为了研究流水孔对双壳体潜艇流激噪声产生的影响,基于CFD数值仿真方法,采用SST-SAS模型计算SUBOFF标模的非定常流场,对比SUBOFF标模试验验证了流场计算方法的准确性,在此基础上,计算了开设相同面积的正方形孔、圆形孔以及菱形孔等3种开孔方案的锥-柱-球双壳体模型的非定常流场,在LMS Virtual Lab中基于声振耦合方法计算壳体表面向外辐射的流激噪声。选取总辐射声功率最小的正方形孔作为研究对象,分析开孔对流场脉动压力及流速特性的影响,研究不同开孔位置及分布对潜艇近、远场流激噪声的影响。研究结果表明,开孔会增加潜艇整体流激噪声声压级;在5 m/s的航速下,艇体表面开设均匀流水孔导致潜艇的远场与近场流激噪声声压级有不同程度的增加,开孔侧最大增量约有20 dB。
In order to study the influence of water holes on the flow-induced noise of double-hull submarines, based on CFD numerical simulation method, the unsteady flow field of SUBOFF standard mold was calculated by SST-SAS model. The accuracy of the flow field calculation method was verified by comparison with SUBOFF standard mold test.
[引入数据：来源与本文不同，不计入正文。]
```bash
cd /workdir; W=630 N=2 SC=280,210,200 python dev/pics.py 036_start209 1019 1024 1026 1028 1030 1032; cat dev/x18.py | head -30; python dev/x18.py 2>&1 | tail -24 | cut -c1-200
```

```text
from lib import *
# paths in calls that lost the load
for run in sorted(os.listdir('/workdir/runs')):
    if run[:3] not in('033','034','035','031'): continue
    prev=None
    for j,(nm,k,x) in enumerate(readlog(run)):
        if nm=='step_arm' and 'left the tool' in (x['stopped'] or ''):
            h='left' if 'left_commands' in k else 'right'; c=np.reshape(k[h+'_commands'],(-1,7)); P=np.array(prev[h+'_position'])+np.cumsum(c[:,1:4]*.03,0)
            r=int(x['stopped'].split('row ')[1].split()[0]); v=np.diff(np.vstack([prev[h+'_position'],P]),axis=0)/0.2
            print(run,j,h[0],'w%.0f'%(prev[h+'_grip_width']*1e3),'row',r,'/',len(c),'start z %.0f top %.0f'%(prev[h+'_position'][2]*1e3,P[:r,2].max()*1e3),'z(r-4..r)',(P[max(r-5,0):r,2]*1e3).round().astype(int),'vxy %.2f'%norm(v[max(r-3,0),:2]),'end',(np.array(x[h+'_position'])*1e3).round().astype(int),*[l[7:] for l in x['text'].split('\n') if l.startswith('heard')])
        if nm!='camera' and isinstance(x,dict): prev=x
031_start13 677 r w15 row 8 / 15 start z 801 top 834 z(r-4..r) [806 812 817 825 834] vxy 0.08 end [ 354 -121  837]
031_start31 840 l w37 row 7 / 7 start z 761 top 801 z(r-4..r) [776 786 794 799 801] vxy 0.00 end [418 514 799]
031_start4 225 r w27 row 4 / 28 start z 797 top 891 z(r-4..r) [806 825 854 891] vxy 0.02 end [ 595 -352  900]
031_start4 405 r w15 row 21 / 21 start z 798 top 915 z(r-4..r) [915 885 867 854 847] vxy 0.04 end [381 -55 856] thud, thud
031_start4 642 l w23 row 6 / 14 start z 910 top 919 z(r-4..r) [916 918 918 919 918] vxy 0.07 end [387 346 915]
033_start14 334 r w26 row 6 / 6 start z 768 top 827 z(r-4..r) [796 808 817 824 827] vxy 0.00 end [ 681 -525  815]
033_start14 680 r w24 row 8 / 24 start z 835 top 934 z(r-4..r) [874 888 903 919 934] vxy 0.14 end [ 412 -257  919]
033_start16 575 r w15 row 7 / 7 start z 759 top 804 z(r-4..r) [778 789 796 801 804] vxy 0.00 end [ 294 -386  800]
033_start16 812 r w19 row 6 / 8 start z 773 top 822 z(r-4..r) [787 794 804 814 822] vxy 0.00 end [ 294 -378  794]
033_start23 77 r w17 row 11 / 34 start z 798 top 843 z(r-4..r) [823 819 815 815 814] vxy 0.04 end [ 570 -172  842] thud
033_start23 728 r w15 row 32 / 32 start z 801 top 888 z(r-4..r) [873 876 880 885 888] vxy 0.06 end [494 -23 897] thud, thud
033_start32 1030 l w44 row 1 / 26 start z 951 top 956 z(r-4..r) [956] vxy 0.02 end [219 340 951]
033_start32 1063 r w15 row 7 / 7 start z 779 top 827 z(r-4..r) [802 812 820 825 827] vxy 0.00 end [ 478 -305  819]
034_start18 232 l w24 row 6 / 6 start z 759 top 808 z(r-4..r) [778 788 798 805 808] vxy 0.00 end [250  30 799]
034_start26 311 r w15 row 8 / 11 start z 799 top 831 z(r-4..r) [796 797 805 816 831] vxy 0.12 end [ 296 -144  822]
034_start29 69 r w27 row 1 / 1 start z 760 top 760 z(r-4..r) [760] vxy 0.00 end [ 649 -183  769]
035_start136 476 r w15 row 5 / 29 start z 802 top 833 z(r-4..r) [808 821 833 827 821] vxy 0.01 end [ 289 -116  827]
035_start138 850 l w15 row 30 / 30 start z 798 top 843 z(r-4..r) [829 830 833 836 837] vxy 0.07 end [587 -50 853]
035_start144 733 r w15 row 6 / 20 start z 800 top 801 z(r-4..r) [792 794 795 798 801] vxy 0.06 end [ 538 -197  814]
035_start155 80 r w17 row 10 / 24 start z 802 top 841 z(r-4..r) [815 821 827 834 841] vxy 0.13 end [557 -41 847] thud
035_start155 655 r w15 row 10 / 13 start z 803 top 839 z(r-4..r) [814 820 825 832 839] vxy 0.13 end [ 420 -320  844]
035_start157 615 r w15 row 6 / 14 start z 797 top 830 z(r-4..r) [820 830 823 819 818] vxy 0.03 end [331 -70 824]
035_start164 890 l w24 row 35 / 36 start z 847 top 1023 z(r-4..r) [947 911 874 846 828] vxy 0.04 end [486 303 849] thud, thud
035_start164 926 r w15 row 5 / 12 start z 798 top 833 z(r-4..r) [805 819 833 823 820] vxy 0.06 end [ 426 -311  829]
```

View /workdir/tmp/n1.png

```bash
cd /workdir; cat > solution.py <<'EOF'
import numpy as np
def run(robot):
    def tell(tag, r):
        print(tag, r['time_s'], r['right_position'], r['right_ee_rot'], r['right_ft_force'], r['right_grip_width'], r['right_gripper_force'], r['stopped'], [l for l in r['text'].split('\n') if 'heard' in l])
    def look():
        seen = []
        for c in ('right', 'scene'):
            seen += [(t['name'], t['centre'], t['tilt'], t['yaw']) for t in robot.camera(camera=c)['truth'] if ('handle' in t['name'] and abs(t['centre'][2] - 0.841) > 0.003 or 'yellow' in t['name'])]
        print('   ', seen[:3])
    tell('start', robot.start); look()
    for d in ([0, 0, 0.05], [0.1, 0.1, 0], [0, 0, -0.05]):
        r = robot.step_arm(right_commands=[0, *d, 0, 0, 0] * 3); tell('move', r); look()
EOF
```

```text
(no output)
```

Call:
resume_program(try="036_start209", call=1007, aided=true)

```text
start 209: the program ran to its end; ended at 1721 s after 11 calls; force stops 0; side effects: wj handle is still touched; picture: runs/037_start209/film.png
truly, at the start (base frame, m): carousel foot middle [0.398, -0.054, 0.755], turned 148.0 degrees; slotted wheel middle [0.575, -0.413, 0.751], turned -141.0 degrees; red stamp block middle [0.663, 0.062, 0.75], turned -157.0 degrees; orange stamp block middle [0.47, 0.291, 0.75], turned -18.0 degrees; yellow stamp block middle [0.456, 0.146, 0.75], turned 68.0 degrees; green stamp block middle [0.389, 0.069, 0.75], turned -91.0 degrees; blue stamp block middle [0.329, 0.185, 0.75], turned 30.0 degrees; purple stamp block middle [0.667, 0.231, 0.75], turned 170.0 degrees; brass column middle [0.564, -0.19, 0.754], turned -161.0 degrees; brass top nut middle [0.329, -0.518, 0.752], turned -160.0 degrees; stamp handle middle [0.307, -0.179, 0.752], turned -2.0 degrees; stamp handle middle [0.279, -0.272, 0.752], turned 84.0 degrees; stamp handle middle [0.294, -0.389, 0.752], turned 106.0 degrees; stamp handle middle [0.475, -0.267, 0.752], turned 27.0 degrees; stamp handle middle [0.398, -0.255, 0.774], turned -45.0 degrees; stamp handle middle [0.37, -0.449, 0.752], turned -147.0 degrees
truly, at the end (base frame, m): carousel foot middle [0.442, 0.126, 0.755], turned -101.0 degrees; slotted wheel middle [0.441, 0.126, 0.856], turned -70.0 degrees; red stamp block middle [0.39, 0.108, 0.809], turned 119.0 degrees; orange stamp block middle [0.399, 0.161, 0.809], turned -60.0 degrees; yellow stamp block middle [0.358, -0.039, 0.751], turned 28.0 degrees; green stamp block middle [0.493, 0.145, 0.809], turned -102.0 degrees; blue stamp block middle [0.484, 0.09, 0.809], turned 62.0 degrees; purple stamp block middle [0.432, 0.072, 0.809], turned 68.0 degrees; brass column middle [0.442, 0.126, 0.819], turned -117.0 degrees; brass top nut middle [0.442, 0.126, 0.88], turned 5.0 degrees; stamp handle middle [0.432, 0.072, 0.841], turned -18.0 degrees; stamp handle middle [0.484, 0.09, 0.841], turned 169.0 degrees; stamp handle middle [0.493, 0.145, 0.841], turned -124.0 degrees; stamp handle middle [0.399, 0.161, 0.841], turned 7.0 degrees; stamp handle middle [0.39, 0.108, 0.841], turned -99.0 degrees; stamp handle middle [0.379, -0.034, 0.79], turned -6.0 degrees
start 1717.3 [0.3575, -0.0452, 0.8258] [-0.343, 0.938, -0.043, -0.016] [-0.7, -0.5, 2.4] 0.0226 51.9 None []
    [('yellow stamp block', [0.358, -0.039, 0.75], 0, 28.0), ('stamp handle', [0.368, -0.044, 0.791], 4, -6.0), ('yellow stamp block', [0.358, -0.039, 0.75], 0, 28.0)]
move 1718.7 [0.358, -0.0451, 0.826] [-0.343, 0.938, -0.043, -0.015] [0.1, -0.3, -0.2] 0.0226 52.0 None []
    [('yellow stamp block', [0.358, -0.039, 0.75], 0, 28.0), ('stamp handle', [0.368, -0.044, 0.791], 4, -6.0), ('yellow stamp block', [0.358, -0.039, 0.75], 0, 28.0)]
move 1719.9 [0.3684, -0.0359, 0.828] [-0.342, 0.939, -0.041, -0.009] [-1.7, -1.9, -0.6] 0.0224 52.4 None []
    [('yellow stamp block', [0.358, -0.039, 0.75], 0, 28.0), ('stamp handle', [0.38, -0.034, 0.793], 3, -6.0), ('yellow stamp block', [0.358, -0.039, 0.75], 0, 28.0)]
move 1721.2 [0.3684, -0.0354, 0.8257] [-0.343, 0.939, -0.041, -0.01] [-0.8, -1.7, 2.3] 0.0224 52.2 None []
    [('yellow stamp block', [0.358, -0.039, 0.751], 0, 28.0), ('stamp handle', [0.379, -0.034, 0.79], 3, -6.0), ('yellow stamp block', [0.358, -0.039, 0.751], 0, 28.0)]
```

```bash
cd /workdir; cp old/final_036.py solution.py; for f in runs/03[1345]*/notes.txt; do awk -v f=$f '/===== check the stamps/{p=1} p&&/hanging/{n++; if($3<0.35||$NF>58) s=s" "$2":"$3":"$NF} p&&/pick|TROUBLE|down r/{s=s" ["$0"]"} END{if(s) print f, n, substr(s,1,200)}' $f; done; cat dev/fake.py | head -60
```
On this basis, the unsteady flow field of cone-column-ball double shell model with three opening schemes including square hole, circular hole and diamond hole of the same area was calculated. The fluid induced noise radiated from the shell surface was calculated in LMS Virtual Lab based on acoustic and vibration coupling method. The square hole with the smallest total radiated sound power was selected as the research object to analyze the effect of the opening hole on the flow field pulsation pressure and flow velocity characteristics, and the effect of different opening positions and distributions on the near and far field flow induced noise of submarine was studied. The results show that the opening of the hole will increase the sound pressure level of the overall flow-induced noise of the submarine. At a speed of 5 m/s, the opening of uniform water holes on the surface of the hull leads to the increase of the sound pressure level of the far-field and near-field flow-induced noise of the submarine to varying degrees, and the maximum increment on the opening side is about 20 dB.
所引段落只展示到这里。